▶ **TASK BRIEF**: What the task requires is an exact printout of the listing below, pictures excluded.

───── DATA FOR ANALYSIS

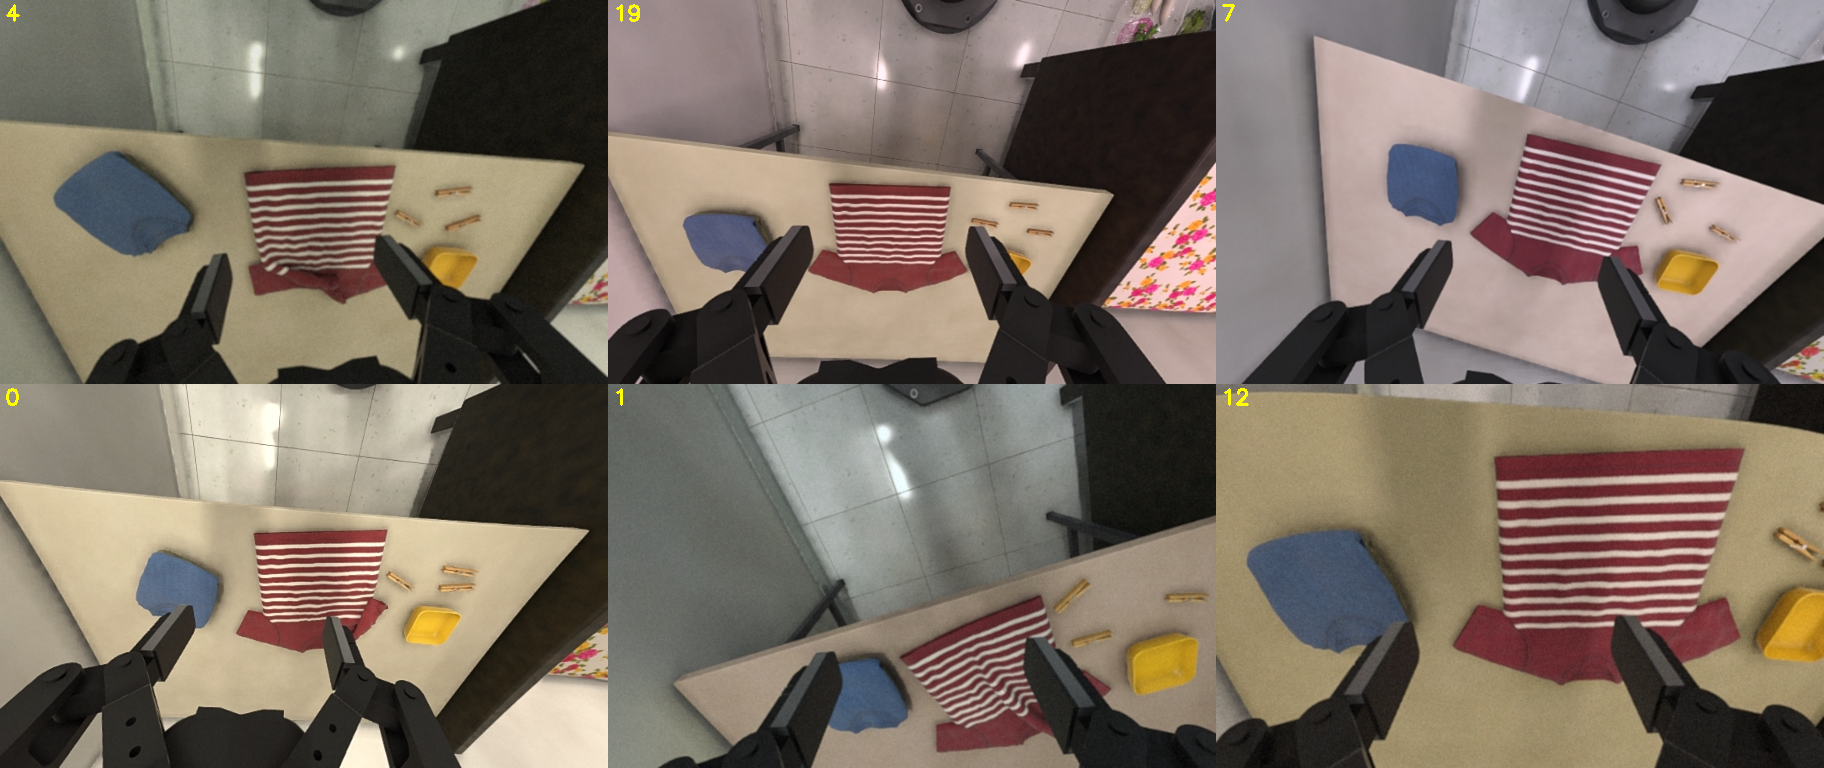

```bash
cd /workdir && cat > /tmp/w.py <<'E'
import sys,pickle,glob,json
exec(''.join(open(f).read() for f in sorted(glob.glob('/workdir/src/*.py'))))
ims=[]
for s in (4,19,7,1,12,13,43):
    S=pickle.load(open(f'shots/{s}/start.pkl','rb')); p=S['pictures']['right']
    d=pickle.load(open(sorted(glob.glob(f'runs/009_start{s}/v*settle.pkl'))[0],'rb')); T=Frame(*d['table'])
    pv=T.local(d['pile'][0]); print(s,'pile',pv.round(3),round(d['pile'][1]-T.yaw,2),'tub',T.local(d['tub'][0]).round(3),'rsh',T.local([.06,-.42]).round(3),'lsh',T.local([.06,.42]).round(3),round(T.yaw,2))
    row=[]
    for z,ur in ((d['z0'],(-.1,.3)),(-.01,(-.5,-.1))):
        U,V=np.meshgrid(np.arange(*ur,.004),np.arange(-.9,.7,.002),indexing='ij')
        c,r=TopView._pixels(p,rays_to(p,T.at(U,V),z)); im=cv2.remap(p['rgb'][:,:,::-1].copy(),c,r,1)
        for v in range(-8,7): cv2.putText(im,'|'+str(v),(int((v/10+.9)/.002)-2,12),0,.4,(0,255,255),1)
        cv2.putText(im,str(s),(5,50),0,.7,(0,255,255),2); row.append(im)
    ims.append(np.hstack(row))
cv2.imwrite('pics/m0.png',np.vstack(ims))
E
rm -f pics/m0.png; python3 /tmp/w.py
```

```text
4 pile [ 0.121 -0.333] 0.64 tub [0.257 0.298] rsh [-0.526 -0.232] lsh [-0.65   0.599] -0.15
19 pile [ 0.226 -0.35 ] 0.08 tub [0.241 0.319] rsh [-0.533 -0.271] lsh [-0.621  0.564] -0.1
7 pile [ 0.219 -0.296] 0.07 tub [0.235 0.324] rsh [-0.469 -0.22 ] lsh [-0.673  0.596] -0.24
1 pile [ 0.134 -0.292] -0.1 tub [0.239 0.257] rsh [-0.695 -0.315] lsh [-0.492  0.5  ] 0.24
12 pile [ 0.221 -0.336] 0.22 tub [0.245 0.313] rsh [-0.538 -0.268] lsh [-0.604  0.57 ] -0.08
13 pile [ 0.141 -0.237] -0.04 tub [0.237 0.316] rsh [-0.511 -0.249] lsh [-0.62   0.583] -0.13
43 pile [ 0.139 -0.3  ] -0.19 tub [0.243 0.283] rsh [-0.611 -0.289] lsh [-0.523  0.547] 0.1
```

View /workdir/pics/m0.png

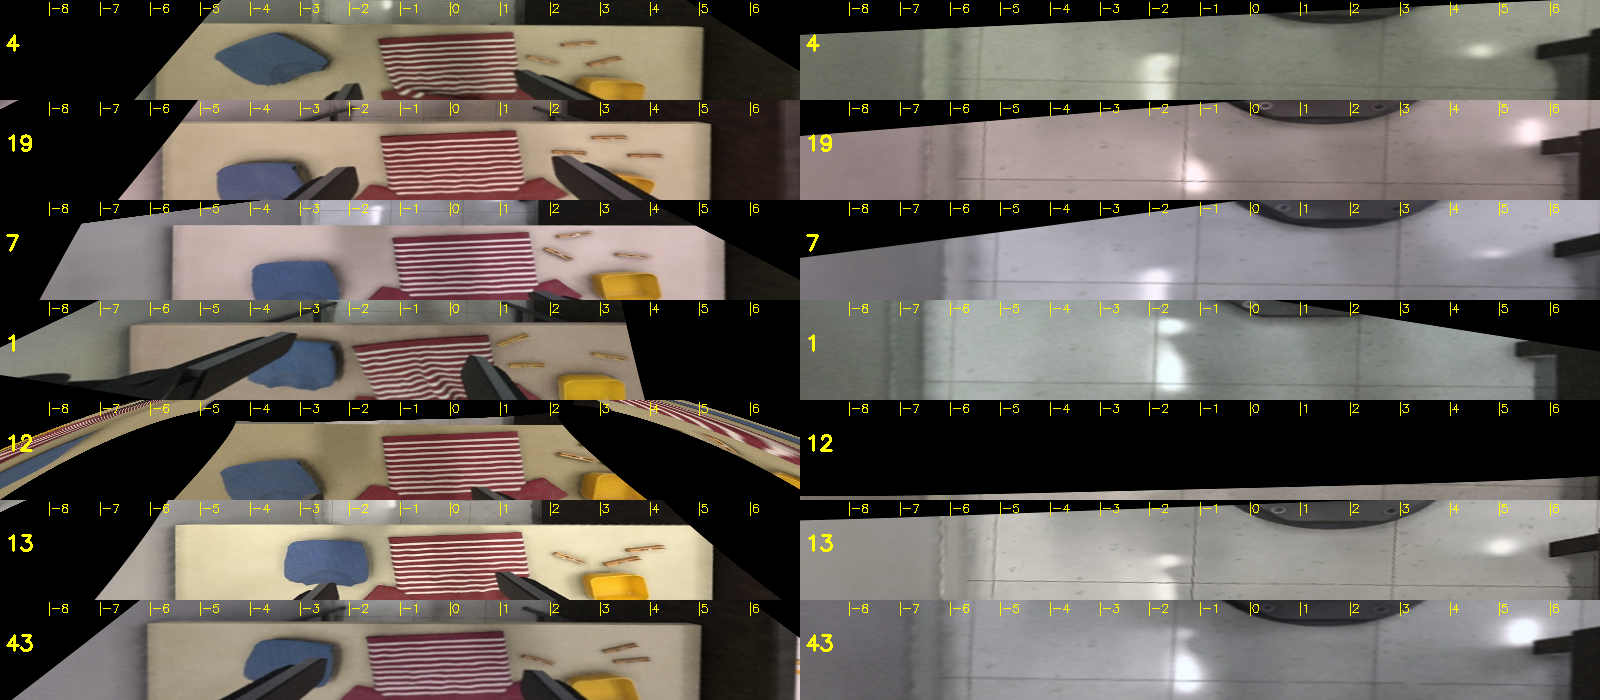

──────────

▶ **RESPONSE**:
```bash
cd /workdir && cat > /tmp/w.py <<'E'
import sys,pickle,glob,json
exec(''.join(open(f).read() for f in sorted(glob.glob('/workdir/src/*.py'))))
ims=[]
for s in (4,19,7,1,12,13,43):
    S=pickle.load(open(f'shots/{s}/start.pkl','rb')); p=S['pictures']['right']
    d=pickle.load(open(sorted(glob.glob(f'runs/009_start{s}/v*settle.pkl'))[0],'rb')); T=Frame(*d['table'])
    pv=T.local(d['pile'][0]); print(s,'pile',pv.round(3),round(d['pile'][1]-T.yaw,2),'tub',T.local(d['tub'][0]).round(3),'rsh',T.local([.06,-.42]).round(3),'lsh',T.local([.06,.42]).round(3),round(T.yaw,2))
    row=[]
    for z,ur in ((d['z0'],(-.1,.3)),(-.01,(-.5,-.1))):
        U,V=np.meshgrid(np.arange(*ur,.004),np.arange(-.9,.7,.002),indexing='ij')
        c,r=TopView._pixels(p,rays_to(p,T.at(U,V),z)); im=cv2.remap(p['rgb'][:,:,::-1].copy(),c,r,1)
        for v in range(-8,7): cv2.putText(im,'|'+str(v),(int((v/10+.9)/.002)-2,12),0,.4,(0,255,255),1)
        cv2.putText(im,str(s),(5,50),0,.7,(0,255,255),2); row.append(im)
    ims.append(np.hstack(row))
cv2.imwrite('pics/m0.png',np.vstack(ims))
E
rm -f pics/m0.png; python3 /tmp/w.py
```

```text
4 pile [ 0.121 -0.333] 0.64 tub [0.257 0.298] rsh [-0.526 -0.232] lsh [-0.65   0.599] -0.15
19 pile [ 0.226 -0.35 ] 0.08 tub [0.241 0.319] rsh [-0.533 -0.271] lsh [-0.621  0.564] -0.1
7 pile [ 0.219 -0.296] 0.07 tub [0.235 0.324] rsh [-0.469 -0.22 ] lsh [-0.673  0.596] -0.24
1 pile [ 0.134 -0.292] -0.1 tub [0.239 0.257] rsh [-0.695 -0.315] lsh [-0.492  0.5  ] 0.24
12 pile [ 0.221 -0.336] 0.22 tub [0.245 0.313] rsh [-0.538 -0.268] lsh [-0.604  0.57 ] -0.08
13 pile [ 0.141 -0.237] -0.04 tub [0.237 0.316] rsh [-0.511 -0.249] lsh [-0.62   0.583] -0.13
43 pile [ 0.139 -0.3  ] -0.19 tub [0.243 0.283] rsh [-0.611 -0.289] lsh [-0.523  0.547] 0.1
```

View /workdir/pics/m0.png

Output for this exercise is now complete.